Vehicles that re-enter earth’s atmosphere from space come in at very high speeds that are classified as hypersonic speeds. The speed may well exceed more than ten times the local speed of sound. Such high speed flows generate a shock in front of the re-entry vehicle which affects the heat flux on its surface. The heat flux on the surface of the re-entry vehicle is an extremely important design parameter, and an accurate prediction of this parameter is a critical task. In the lower atmosphere, the flow can be considered to be in the continuum regime and can be handled using regular computational techniques. In the upper atmosphere, the density is low and the flow needs to be handled using techniques that model the surrounding gas as discrete molecules and atoms rather than a continuous media.

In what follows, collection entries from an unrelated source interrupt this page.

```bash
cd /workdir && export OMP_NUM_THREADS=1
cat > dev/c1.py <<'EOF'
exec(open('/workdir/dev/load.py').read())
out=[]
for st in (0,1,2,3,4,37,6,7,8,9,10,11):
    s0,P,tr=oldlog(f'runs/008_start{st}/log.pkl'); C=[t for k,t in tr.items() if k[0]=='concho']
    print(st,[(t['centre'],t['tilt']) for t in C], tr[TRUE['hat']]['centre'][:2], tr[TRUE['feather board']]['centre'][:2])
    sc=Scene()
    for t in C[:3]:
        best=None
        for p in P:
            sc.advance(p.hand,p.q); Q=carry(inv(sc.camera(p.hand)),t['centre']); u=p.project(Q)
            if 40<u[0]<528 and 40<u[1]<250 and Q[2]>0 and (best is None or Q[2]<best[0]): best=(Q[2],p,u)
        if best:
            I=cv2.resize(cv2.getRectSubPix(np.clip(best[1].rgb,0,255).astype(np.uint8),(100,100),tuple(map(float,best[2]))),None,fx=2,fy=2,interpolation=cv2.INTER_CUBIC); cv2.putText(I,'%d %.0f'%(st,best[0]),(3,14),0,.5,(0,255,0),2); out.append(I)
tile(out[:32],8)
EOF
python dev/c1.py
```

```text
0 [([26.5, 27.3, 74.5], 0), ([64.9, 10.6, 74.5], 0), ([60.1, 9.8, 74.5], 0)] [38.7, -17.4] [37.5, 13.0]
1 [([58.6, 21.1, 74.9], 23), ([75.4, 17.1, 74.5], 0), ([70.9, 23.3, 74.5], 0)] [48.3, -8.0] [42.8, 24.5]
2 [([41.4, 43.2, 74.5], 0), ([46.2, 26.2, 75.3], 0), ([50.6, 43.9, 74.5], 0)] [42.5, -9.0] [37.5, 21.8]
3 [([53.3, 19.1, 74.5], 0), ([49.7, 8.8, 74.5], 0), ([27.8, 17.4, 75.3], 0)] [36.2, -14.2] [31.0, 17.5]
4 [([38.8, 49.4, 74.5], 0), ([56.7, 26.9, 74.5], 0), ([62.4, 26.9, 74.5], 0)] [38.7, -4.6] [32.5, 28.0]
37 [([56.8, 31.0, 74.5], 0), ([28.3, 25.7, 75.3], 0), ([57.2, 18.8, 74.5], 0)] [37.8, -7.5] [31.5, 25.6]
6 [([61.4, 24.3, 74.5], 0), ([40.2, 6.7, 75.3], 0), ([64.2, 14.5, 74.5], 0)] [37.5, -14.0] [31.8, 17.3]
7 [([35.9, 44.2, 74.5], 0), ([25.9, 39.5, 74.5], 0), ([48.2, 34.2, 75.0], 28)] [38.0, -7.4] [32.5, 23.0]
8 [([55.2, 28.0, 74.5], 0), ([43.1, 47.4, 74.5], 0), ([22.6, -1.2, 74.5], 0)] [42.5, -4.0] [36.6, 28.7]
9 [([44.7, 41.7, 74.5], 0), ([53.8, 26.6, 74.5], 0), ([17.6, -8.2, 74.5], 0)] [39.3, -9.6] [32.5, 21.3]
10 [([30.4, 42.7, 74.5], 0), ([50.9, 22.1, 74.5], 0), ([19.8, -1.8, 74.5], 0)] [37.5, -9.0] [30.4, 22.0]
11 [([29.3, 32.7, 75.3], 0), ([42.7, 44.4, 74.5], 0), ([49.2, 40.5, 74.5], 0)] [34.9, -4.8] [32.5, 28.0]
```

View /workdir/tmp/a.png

For this purpose, in the Computational Gas Dynamics Laboratory, we have developed a Direct Simulation Monte Carlo code to study re-entry flows in the upper atmosphere. Such flows are characterised by non-equilibrium conditions, and one of our present aims is to study not only the non- equilibrium energy distribution but also the rates of various reactions involving nitrogen and oxygen under such conditions. Presently, we have studied these reaction rates using two different existing models and applied it to two different re-entry shapes that have been deployed. However, these rates have been calculated using more phenomenological models. We are presently utilising ab initio methods to obtain the cross-sections of such reactions such that any non- equilibrium situation can be handled.